MAIN QUOTE$quote=Steve Jobs

MAIN QUOTE$quote=Steve Jobs

Breaking News

Saya dan Kebudayaan Lampung


Awalnya, Febri Hastiyanto hanya saya kenal lewat tulisan-tulisannya yang mengkaji perihal kebudayaan Lampung. Sebagai perantau dari Sumatra Utara di Lampung, saya paham betul ada semacam "ketakenakan" di antara masyarakat Jawa dengan Lampung. Semacam perasaan yang sulit menerjemahkannya, dimana setiap kelompok etnik merasa bahwa etnik yang lain suatu saat akan merugikan dirinya dan etniknya. Ini beban dari warisan kolonialisme, sebuah politik adu domba dibangun Belanda, yang memosisikan Jawa dengan Lampung sebagai lawan tanding. Belanda senantiasa meninggikan derajat masyarakat Jawa sebagaiu etnik yang rajin, sedang masyarakat Lampung sebaliknya.
Dalam soal berkebun, misalnya, memang kemudian secara kasat mata bisa dilihat perbedaannya. Masyarakat Jawa, kalau berkebun, arealnya selalu rapi dan tidak ada gulma di sekitar tanaman induk. Sebaliknya, masyarakat Lampung tidak pernah membabat semua gulma di sekitar tanaman induk. Masyarakat Lampung hanya membabat di sekitar pohon, sedangkan lainnya ditumbuhi oleh gula berupa rumput-rumputan. Belakangan saya tahu, kedua cara itu sama-sama punya resiko negataif sekaligus positif.

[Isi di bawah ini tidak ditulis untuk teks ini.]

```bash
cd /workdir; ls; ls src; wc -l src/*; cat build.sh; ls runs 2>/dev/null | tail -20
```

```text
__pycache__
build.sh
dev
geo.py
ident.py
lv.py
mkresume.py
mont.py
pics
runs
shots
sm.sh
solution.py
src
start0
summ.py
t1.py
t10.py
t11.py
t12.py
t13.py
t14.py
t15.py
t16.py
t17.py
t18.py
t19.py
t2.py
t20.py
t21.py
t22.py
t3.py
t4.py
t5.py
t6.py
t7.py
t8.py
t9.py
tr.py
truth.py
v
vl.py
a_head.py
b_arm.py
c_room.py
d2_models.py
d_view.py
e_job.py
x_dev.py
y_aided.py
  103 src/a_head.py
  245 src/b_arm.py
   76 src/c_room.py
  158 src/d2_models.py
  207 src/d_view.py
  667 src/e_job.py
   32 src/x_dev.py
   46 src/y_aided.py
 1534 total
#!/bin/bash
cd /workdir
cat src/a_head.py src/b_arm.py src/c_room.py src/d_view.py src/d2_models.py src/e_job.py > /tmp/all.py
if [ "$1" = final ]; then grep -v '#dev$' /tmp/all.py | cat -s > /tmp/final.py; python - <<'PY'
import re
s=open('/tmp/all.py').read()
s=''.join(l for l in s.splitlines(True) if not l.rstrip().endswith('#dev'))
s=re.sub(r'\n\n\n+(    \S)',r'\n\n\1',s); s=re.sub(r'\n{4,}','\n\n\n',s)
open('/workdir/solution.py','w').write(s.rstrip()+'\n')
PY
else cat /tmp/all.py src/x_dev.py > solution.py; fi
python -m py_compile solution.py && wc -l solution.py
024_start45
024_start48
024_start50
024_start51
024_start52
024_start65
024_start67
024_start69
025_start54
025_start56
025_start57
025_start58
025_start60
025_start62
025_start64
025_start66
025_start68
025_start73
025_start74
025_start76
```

Dalam situasi seperti itulah, tiba-tiba saja saya banyak membaca tulisan Febrie Hastiyanto--yang orang Jawa--tentang kebudayaan Lampung. Sebuah manuskrip bukunya tentang kebudayaan Lampung di Way Kanan membuat saya semakin yakin bahwa ia seorang yang serius menekuni bidang ini. Saya menjadi sangat ingin berdiskusi dengan dirinya, karena saya memiliki ketertarikan yang sama terhadap kebudayaan Lampung. Puluhan tulisan saya tentang ragam budaya Lampung telah saya publikasikan di sejumlah media massa dan jurnal, yang membuat saya berkenalan dengan sejumlah antropolog di negeri ini sekaligus juga menjadi lebih dekat dengan tokoh-tokoh adat (penyimbang maupun saibatin) di lingkungan masyarakat Lampung. Saya juga berkenalan dengan tokoh adat di Melinting, yang memberi tahu sejarah tentang Keratuan Melinting serta keberadaan situs Pugung Raharjo. Tentang sejarah ini, saya tulis sebuah novel bersambung yang dimuat di Harian Koran Lampung berjudul Putri Sinar Kaca.

Saya sering keluar masuk kampung-kampung tua (tiyuh tuha), masuk rumah-rumah adat (lamban atau nuwou), dan bercakap-cakap dalam bahasa Lampung dengan para orang tua. Sebuah keuntungan, saya berkenalan dengan seorang peneliti kebudayaan Lampung yang dibiayai Kanwil P dan K pada dekade 1980-an, dan ia menyerahkan kepada saya lima buku tebal rangkuman hasil penelitiannya. Kelima buku itu terdiri dari: (1)Analisis atas Sastra Lisan Lampung; (2)Ensklopedia Dongeng Lampung; (3)Tata Bahasa lampung; (4)Lagu-Lagu Lampung; dan (5)Pantun-pantun Lampung.

Dalam kesibukan saya mengumpulkan data-data tentang Lampung, saya kemudian berkenalan dengan Ketua Asosiasi Arsitek Indonesia (AAI) Lampung, almarhum Riaw Hufeina, yang kemudian mengajak saya menulis buku tentang arsitektur tradisional rumah-rumah adat Lampung dan ornamen-ornamen Lampung. Bahan saya tentang Lampung bertambah, pengetahuan saya semakin luas pada masalah arsitektur. Belakangan, kemudian, saya bertemu dengan beberapa tokoh akademisi yang menjadikan kebudayaan Lampung sebagai objek penelitian dalam disertasi maupun tesis doktoral mereka. Saya mengumpulkan disertasi dan tesis yang membahas tentang kebudayaan Lampung itu. Lalu, beberapa waktu lalu, tanpa sengaja saya berhasil mengumpulkan ratusan foto Provinsi Lampung di zaman Belanda. Saya juga semakin mengenali seni tenun atau kain asli Lampung.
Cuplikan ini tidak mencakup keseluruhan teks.